関西可積分系セミナー (2003年7月25日)
- 日時
- 2003年7月25日(金)15時-17時
- 場所
- 京都大学本部キャンパス工学部総合校舎406会議室
William A. Schwalm (University of North Dakota)
Finding Lie groups that reduce certain systems of difference equations
This is partly an informal talk about groups and difference equations, and partly a discussion of some strategies we have used to find relevant groups. Difference systems xm+1=f(xm), where each component of f: Rn→Rn is a rational function, appear frequently.
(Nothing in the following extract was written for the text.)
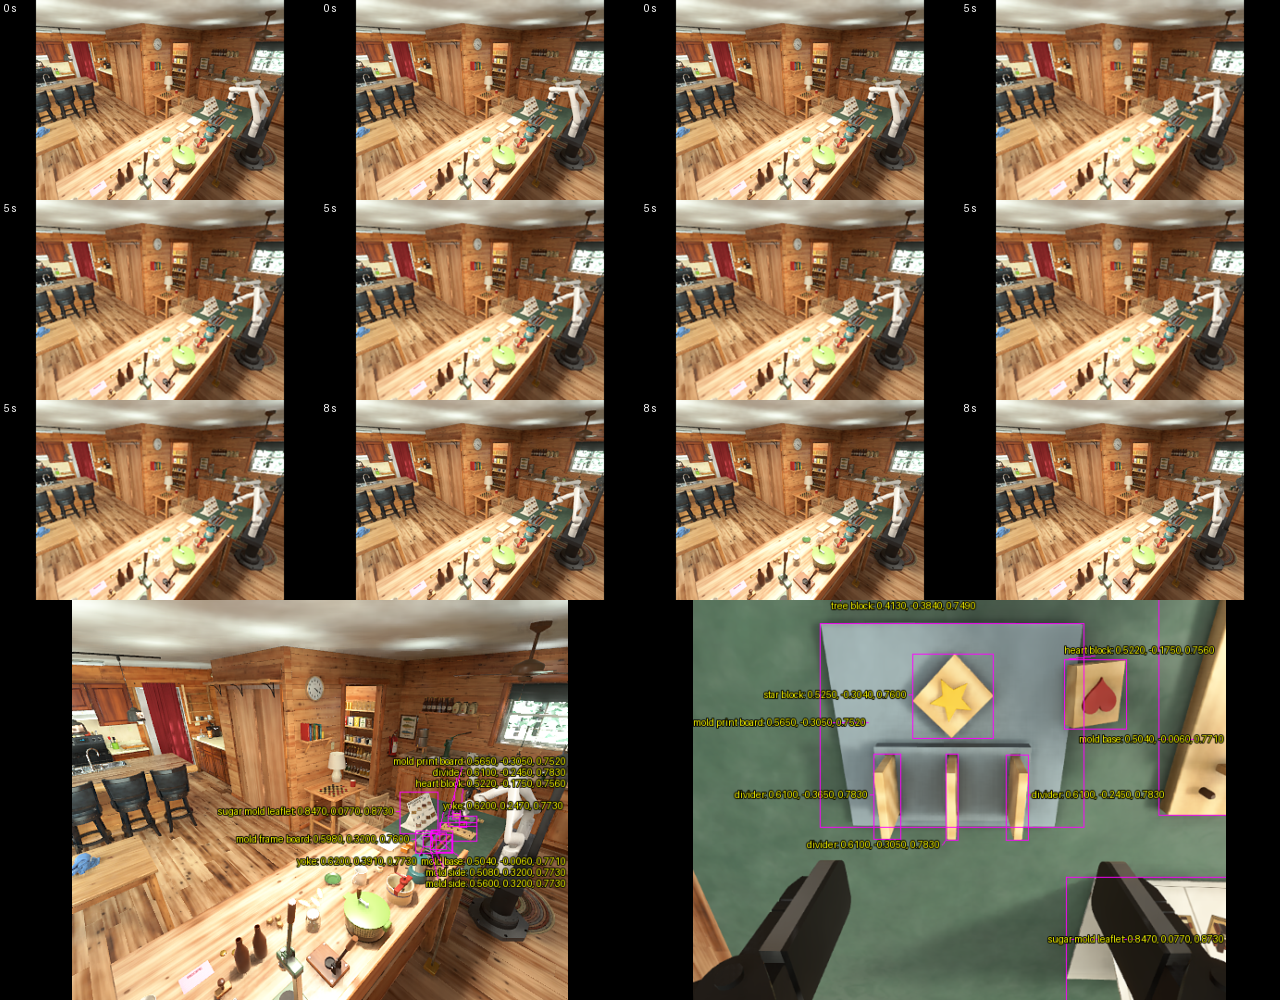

Maeda showed that if G={gα} is a Lie group such that each gα commutes with f, or such that for each x and α, f(gα(x))=gα(f(x)), then the order of the system is reduced by transforming into canonical variables of G. In a difference system arising from a physical problem, one has f and needs to fine G. While Lie provided ways of finding groups in the continuous case of differential equations, we do not know of such a systematic approach in the finite difference case. Maeda studied the connection between dynamical invariants and symmetries in discrete mechanics. Quispel matched infinitesimal generators to Poincare expansions near fixed points of f. Another tool we have used is the relation between the fixed or invariant sets of f and of G. (An invariant set M of f is such that x∈M→f(x)∈M.) Especially in the case of renormalization recursions that come from lattice dynamics problems, which do not preserve measure, it is useful to study preimages of the invariant sets of f. One can develop necessary criteria, based on singularities, in order that a given difference system admit a subgroup of the projective linear group, or of certain quadratic Cremona Lie groups. We consider some simple examples to illustrate a few of the general ideas. One is a model system that reduces to a general logistic map, one is related to renormalization of Schrodinger's equation on a fractal, and one is related to a discrete Kepler problem.